Prologue
New Mexico Territory, 1883
Damned if life wasn’t full of downright pathetic ironies.
Jack Ketchum drew in deep on his cigarette and pondered why it had to come to this. A son hunting down his own father. Kin exacting justice from kin.
Blood against blood.
He squinted through a swirl of slowly exhaled smoke. A grim blanket of sadness settled over his shoulders, weighing him down with regret. Until he reminded himself that Sam Ketchum needed saving from himself. And if Jack didn’t save him, no one would.
He shivered and thought fleetingly of the hour. Had to be midnight, at least. Probably later. The air’s chill had seeped into his bones, and he craved the warmth and comfort of the small apartment he kept in Colorado.
Unfortunately, partaking in those comforts wasn’t going to happen anytime soon. Comforts far different than the life his father had chosen. A life on the run. An outlaw’s life. Hiding out somewhere deep in the rugged Sierra Grande Mountains, protected by a night so black, so thick, it seemed no posse could ever find him.
But Jack would. He had to. Or else it’d just be a matter of time until his father wound up dead.
Sam Ketchum would find it mildly amusing his only son had turned lawman. That Jack rode with men determined to arrest him and his brother, Tom “Black Jack” Ketchum. Along with their gang, the pair had made a reputation for themselves robbing trains, banks and anything else loaded with loot ripe for taking. For too long, their greed had hurt innocent people and ruined countless lives – including Jack’s and the one woman who meant the world to him. His mother.
Like it or not, Sam would have to accept the time had come for it all to end.
Somehow.
Jack studied the glowing tip of his cigarette.
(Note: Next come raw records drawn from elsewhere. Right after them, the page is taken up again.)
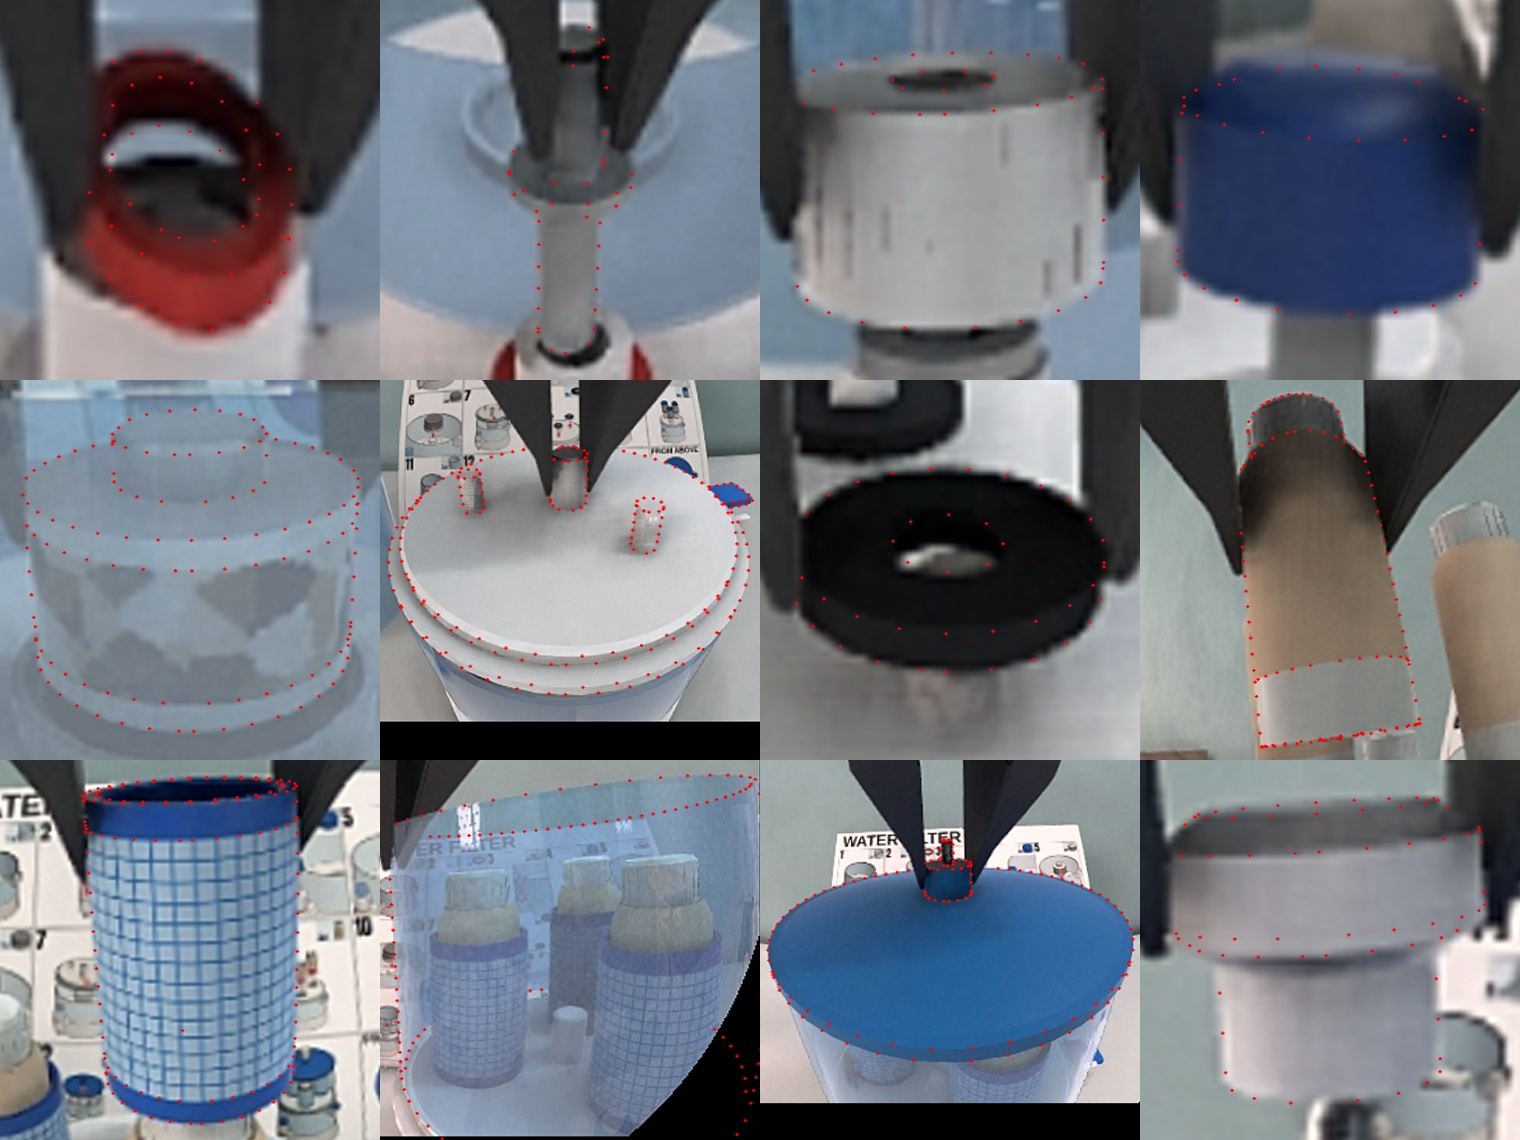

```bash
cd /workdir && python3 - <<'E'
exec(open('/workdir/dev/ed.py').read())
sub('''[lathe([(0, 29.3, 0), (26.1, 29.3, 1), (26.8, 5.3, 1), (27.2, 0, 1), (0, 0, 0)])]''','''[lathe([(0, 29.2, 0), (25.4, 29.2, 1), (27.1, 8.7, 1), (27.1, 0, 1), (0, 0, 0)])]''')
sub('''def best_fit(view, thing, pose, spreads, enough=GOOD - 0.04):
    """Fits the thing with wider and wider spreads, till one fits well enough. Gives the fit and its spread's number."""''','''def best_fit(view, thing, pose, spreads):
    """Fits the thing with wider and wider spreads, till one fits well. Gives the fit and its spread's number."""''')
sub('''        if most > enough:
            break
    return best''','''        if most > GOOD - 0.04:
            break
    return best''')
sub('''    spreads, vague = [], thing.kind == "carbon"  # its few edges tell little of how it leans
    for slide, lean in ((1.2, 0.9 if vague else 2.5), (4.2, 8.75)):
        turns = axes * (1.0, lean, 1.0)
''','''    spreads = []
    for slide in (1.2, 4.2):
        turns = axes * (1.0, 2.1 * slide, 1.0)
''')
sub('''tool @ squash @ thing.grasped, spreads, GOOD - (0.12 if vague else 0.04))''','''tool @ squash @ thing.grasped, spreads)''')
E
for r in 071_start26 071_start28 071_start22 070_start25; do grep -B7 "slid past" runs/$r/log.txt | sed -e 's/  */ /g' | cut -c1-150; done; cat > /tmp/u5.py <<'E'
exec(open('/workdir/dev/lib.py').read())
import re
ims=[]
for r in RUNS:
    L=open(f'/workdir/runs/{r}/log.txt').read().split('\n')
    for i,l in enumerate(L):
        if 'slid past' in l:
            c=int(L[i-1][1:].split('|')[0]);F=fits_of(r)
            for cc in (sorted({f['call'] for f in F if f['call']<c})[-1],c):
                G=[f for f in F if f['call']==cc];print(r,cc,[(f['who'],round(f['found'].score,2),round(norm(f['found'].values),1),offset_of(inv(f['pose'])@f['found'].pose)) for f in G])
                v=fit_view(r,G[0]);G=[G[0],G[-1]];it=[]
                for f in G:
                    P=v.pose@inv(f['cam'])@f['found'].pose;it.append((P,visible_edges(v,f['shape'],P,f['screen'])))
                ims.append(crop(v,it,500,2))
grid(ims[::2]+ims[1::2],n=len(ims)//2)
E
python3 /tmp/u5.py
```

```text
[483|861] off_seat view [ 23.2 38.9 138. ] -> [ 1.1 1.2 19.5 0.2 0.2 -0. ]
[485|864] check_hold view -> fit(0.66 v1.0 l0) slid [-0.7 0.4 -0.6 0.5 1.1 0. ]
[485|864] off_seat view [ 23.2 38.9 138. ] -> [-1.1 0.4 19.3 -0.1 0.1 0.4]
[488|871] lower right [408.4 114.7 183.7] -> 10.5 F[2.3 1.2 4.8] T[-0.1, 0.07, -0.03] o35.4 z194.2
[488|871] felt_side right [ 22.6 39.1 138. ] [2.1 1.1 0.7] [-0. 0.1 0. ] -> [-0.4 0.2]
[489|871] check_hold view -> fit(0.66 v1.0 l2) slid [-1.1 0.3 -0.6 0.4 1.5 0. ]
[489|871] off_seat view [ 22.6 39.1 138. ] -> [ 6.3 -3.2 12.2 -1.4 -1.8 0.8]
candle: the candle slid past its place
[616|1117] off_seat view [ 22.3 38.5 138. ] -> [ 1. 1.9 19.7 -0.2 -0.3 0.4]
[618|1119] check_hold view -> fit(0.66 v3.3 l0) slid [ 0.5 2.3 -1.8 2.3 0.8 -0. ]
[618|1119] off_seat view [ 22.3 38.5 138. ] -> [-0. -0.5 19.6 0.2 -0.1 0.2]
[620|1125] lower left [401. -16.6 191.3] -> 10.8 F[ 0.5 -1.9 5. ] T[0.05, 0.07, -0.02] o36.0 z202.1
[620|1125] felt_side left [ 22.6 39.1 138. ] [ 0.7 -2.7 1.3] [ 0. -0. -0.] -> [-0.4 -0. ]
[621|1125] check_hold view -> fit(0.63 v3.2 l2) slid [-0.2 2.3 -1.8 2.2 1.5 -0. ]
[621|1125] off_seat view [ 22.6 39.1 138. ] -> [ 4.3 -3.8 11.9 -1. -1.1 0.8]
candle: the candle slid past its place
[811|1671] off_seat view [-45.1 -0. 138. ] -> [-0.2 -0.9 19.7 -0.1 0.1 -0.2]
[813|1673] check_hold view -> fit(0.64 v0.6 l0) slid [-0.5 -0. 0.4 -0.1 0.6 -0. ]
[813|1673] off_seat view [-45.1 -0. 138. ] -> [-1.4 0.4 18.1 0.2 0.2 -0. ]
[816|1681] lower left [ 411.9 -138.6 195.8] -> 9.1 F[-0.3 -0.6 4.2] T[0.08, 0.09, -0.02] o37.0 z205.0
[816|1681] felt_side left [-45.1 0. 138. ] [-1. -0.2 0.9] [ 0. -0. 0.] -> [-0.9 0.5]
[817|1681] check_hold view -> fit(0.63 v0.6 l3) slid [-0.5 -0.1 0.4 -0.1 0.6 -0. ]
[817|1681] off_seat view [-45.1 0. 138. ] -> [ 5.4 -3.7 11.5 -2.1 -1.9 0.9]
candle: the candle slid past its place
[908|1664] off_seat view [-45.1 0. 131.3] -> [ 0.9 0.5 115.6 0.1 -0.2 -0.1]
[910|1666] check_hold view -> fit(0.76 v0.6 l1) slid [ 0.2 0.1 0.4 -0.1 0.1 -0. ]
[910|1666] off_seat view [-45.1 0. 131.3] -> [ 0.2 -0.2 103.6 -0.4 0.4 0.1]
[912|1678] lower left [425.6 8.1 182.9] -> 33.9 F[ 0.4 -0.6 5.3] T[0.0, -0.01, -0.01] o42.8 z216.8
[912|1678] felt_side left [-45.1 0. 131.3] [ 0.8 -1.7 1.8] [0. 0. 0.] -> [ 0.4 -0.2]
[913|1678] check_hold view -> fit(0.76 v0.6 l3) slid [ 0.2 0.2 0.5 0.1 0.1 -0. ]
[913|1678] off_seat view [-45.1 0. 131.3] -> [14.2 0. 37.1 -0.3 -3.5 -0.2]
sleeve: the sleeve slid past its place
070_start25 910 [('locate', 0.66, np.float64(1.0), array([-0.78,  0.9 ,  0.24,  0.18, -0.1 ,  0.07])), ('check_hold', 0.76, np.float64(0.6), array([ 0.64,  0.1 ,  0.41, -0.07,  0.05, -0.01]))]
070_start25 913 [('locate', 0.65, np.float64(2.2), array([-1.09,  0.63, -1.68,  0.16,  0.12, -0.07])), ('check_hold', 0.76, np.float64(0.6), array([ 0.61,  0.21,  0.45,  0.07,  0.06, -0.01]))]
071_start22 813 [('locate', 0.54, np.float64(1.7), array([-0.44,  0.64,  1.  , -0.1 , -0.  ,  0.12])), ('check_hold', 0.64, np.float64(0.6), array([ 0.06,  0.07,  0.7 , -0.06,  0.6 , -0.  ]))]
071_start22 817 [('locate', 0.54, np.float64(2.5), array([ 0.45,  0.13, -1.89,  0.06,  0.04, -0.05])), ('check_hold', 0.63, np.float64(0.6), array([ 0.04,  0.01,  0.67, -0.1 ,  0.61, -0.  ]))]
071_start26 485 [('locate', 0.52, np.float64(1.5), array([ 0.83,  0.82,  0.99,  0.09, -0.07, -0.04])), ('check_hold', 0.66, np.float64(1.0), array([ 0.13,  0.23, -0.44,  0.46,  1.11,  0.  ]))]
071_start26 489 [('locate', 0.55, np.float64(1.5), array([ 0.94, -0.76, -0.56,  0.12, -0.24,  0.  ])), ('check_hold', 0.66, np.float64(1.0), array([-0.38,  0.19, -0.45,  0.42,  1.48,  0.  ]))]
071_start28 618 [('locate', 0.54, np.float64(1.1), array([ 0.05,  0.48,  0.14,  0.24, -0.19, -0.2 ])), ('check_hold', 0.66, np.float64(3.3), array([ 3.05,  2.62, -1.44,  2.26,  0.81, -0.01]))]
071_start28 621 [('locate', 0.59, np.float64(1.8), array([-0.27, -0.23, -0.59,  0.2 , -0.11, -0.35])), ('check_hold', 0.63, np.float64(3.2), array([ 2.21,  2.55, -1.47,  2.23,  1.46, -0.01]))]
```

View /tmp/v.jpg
The ‘somehow’ part scared him, and the longer it took for Jack and the posse to track the gang down, the more likely it’d be the outlaw brothers would catch wind of it, then who knew which rock they’d hide under? Or where?
A new wave of resolve swelled through him, and his glance shifted toward the fire burning low in the nearby camp. Around it, six men filled bedrolls – four of them lawmen like himself, the other two agents for the Colorado and Southern Railroad Company. Heavily armed even in sleep, each one was as fiercely dedicated to enforcing the law as Jack.
Patience, he knew. He just needed patience to find his father and bring him in for his own good.
Jack’s thighs protested his hunkered stance, and given that his spell as night watch was just about up, he grasped his rifle and lifted the cigarette to his lips for a final drag, inhaling as he straightened.
Halfway to standing, a rock crunched behind him.
His every muscle coiled. But he kept moving, until he stood at full height.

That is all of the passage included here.